Еще через несколько дней я увидел ту блондинку с пучком, которую встретил на второй день в поселении. Она загорала на том же месте с так же спущенным до талии платьем. Я присел рядом и спросил, не будет ли она против моей компании.
— Нет, — ответила она, — мне всё равно.
— Мы можем развлечься, — сказала блондинка.
— Как? — спросил я, но повернув голову, понял, что она имеет в виду.
Блондинка, приподняв бедра, стянула платье к ногам и отпихнула куски ткани стопой дальше на песок.

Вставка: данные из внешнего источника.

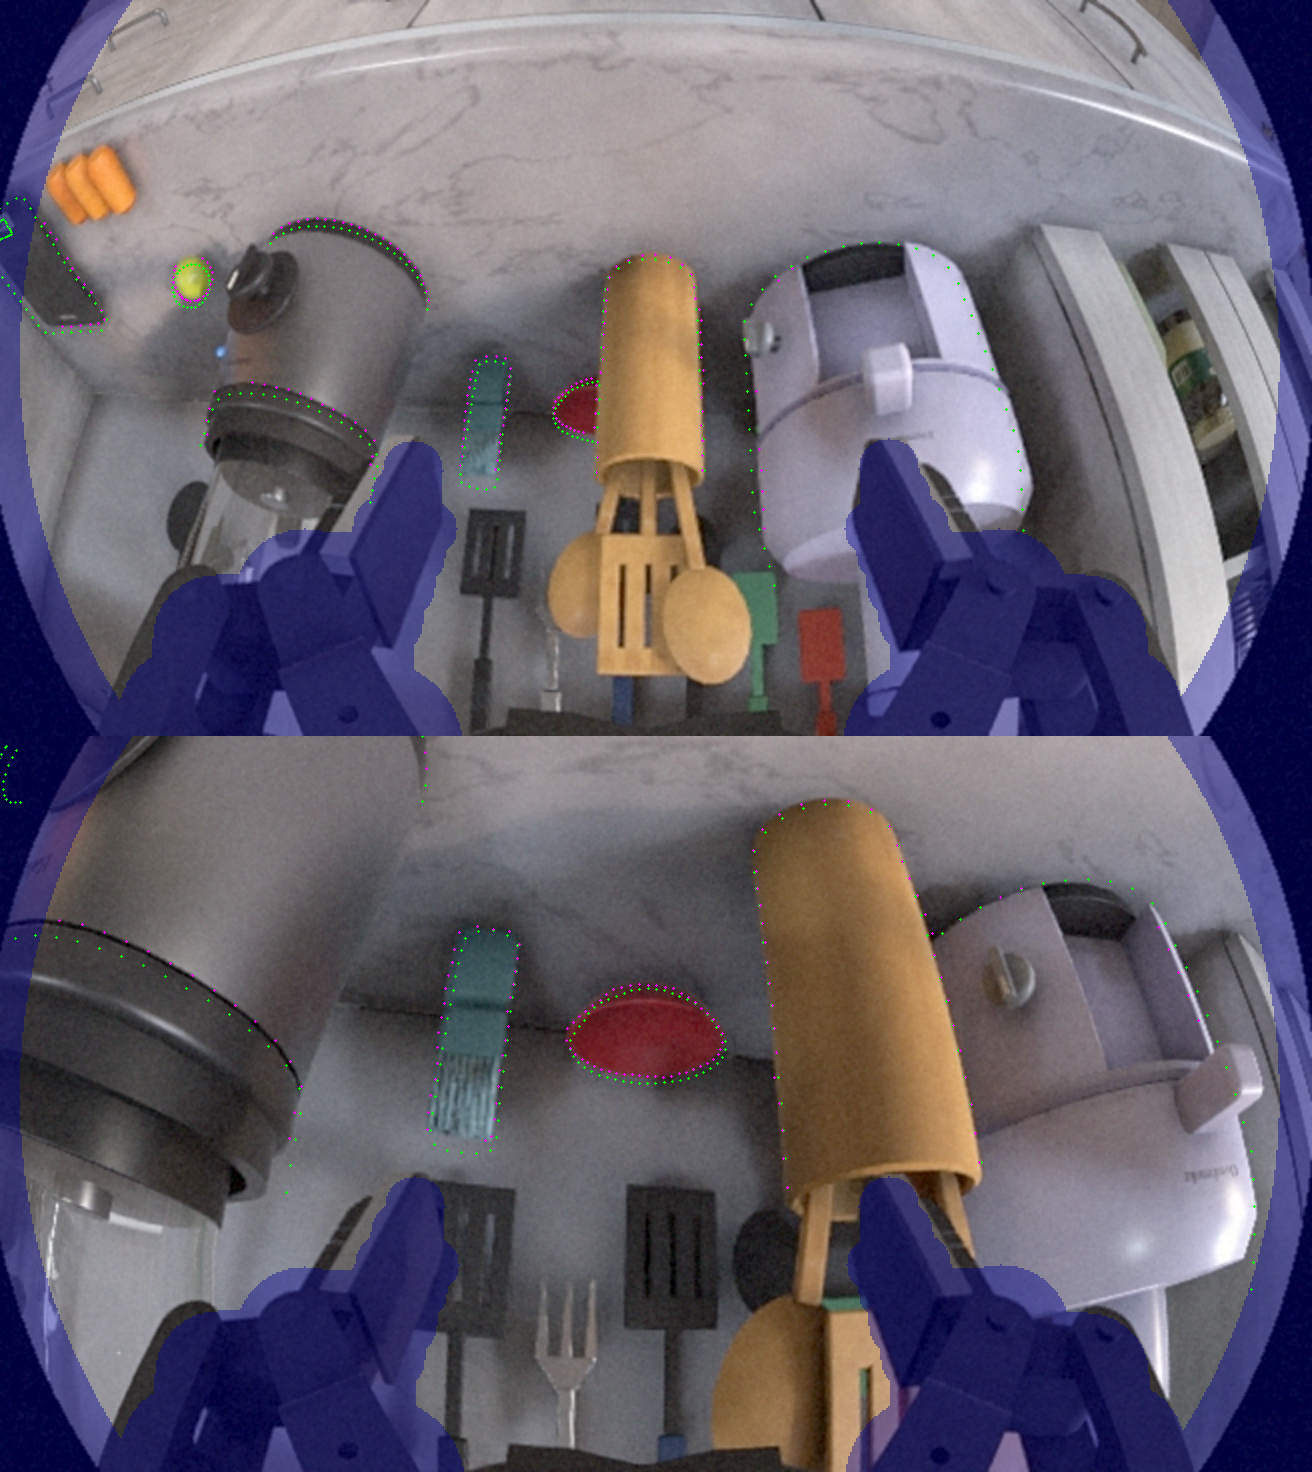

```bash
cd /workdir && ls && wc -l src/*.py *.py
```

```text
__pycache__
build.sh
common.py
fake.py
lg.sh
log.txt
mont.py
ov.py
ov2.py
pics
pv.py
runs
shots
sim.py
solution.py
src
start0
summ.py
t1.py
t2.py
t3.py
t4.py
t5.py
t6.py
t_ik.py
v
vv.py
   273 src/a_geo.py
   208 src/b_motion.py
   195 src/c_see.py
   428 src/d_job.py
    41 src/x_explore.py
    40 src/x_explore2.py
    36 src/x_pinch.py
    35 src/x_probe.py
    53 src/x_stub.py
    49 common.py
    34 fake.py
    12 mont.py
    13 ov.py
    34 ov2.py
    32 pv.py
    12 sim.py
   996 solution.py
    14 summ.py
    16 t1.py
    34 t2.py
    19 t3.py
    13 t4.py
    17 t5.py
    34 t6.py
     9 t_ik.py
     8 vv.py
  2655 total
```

Оставшись обнаженной, блондинка легла, изящно изогнувшись, и посмотрела на меня. Я в ответ смотрел на нее, не отрываясь, оглядывая изгибы ее тела, подмечая загар кожи с налипшим кое-где песком, и не находил причины, по которой я мог бы отказать себе в этом удовольствии. Через минуту я стянул футболку, снял джинсы и плавки и наклонился над блондинкой.
Лиана и блондинка были не единственными моими любовницами. Похоже, здесь все девушки и женщины были сластолюбивы, послушны и готовы развязать веревочки у шеи при виде каждого встречного мужчины.
Я заваливал их на побережье у леса, на песке у моря, у огорода.
Прошло около месяца моего пребывания в поселении, когда из леса на побережье двое охотников-поселенцев принесли окровавленного мужчину. Раны были повсюду на его теле, кровь стекала с лица, рук, ног, груди и паха. Лицо тоже было измазано в крови.
— Он из ваших? — спросил я у Лианы.
— Нет, — ответила она, — пришлый. Наверное, леопарды нашли в лесу.
Подошел старейшина и сел у стола, небрежно вытянув ноги.
Я подошел поближе. Мужчина слабо стонал. Кровь из раны на ноге образовала довольно глубокую лужицу на песке. Рана была настолько глубокой, что отчетливо виднелась кость.
— Ему нужна медицинская помощь, — взволнованно сказал я старейшине, — нужно остановить кровь, зашить рану. Иначе он не выживет. Его нужно перенести в город, и как можно скорее.
— Ну, его же сюда никто не звал, верно? Что мы можем сделать? Сам виноват.
— Я слышал, что если находятся желающие выхаживать больных и стариков, их в море не кидают, — вспомнил я, — я — тот самый желающий, буду ухаживать за этим охотником.
— Ну, хорошо, — степенно кивнул старейшина, — попробуй, поухаживай, если знаешь, что делать.
Я быстро осмотрелся, забрал у одной из неподалеку стоящих женщин ремень и перетянул ногу раненного охотника. Осторожно снял с него куртку, чтобы облегчить хриплое дыхание, умоляя еще чуть-чуть продержаться и не закрывать глаза. Нужно было зашить рану. Солнце нагревало слишком сильно, мне в глаза стекал пот и размывал зрение.
— Надо перенести его в хижину, — сказал я Лиане, — поможешь мне?